CLAY or MUD STRUCTURES Part - 2



THREE: JOINTS OF MUD, DAUBING AND PLASTERS

Wattle and Daub construction

In locations where building stones or wood and grass products (bamboo, Cain, long straws) are available, Mud has been used as joint filler, daubing, layering or plastering material. In Himalayan range stone boulders have been used for creating walls. These were internally and superficially packed with mud or plastered. (Though the boulder walls, in spite of packing and joint filling remain unstable in earthquakes -are now banned.) In stone masonry the joint filling or external packing (lining) with mud, stops cold winds, rain-water penetration and insects proliferation.


Mud packed stone wall

Clay daubing is mud plaster over woven mats of bamboo, grasses etc. fixed over frames. Similarly wood, metal and other lattices are used to hold a layer of mud. This method creates, comparatively a thinner, and so a lighter wall structure. The framing structure provides the load-bearing capacity and lateral stability. Often inner partitions of Mud wall houses are made by this method. 
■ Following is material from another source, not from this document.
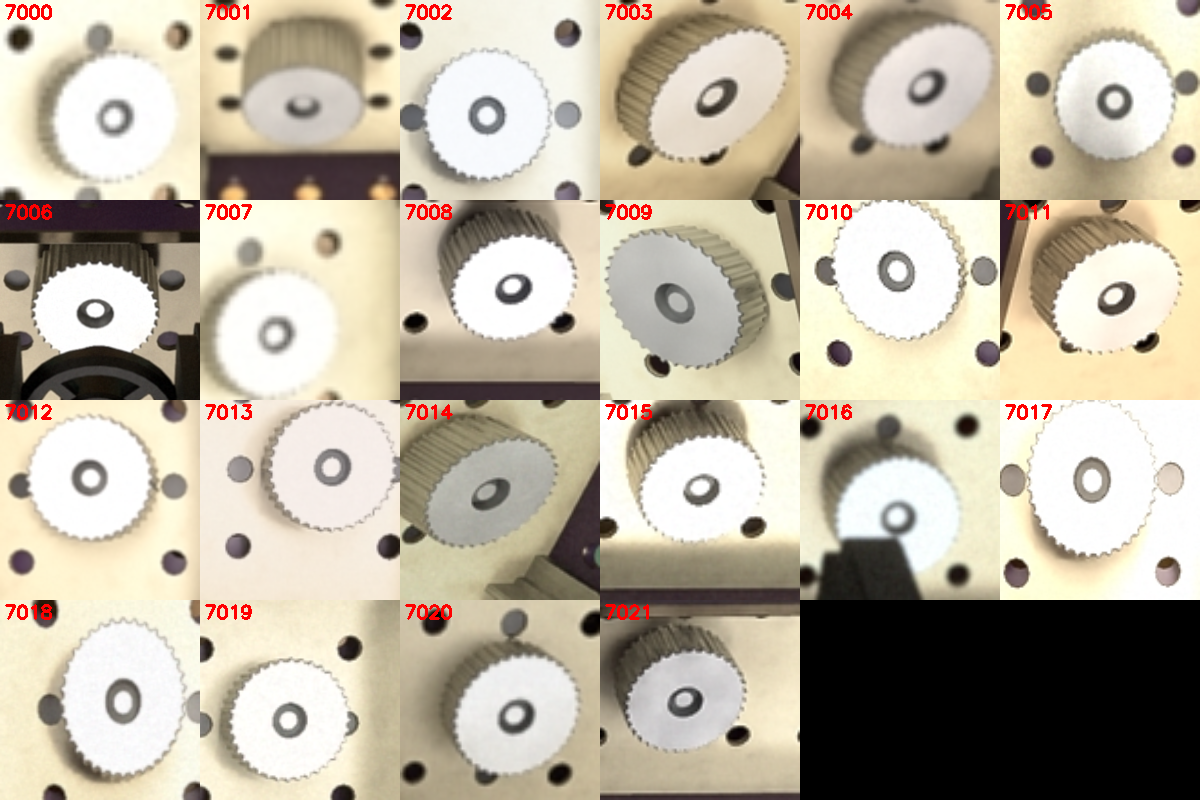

WATTLE and DAUB is a technique of creating both, in-situ walls and pre-cast panels that are attached to the framing of the building. It has been used since neolithic period. A woven lattice of wooden strips called wattle is daubed on both sides, with plastic slurry of mud. As the mass is very thin, it dries out fast with very little cracking. The surface is re-daubed on both sides to refill the residual cracks and achieve a smooth finish




Daubing left out to form opening

The mud requirements are small, so select quality mud is used. It is often rotted with dung, vegetation waste to increase the fibre content. Other binders mixed with the mud include lime, jaggery, gums, polymers, etc. For the second coat, materials like chalk, talc, iron oxides are used to add whiteness or colour.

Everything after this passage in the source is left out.